What You'll Build
A local text-to-video pipeline that turns a prompt into a 49-frame 848×480 clip at 30 fps using Genmo's 10B-parameter Mochi 1 model on a single RTX 3090. The recipe uses the bf16 variant with CPU offload + tiled VAE decoding so the runtime peak stays at ~22 GB — well within the 3090's 24 GB envelope. The Ampere arch handles the same diffusers path the 4090 sibling uses, with the DiT compute step running ~40-50% slower per InsiderLLM's 3090 scaling rule and the VAE decode running at near-parity.
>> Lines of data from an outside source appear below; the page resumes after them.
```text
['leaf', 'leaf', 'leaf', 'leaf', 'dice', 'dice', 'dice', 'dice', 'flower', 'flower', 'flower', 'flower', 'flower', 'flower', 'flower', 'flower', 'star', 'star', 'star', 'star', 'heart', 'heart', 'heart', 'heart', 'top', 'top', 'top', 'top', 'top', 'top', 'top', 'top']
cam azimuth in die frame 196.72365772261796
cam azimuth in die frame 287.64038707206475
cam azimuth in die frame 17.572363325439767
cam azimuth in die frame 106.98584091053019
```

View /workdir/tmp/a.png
Hardware data: RTX 3090 (24 GB VRAM) · ~22 GB peak VRAM (diffusers bf16 + offload + tiling) · ~10–12 min per 49-frame clip (extrapolated from RTX 4090; see Results) · See benchmark data
ℹ️ About the 49-frame default. The diffusers docs themselves use
num_frames=85for the bf16+offload+tiling example at the same ~22 GB envelope, so the pipeline can fit larger clips — but we pin 49 to match the InsiderLLM RTX 4090 benchmark anchor (~5 min per 49-frame clip), which is the closest published timing for cross-card scaling math. Pushing to the full 163 frames in one shot crosses into 70 GB+ decode territory per the official diffusers docs — that requires multi-GPU splitting or accepting a quality hit.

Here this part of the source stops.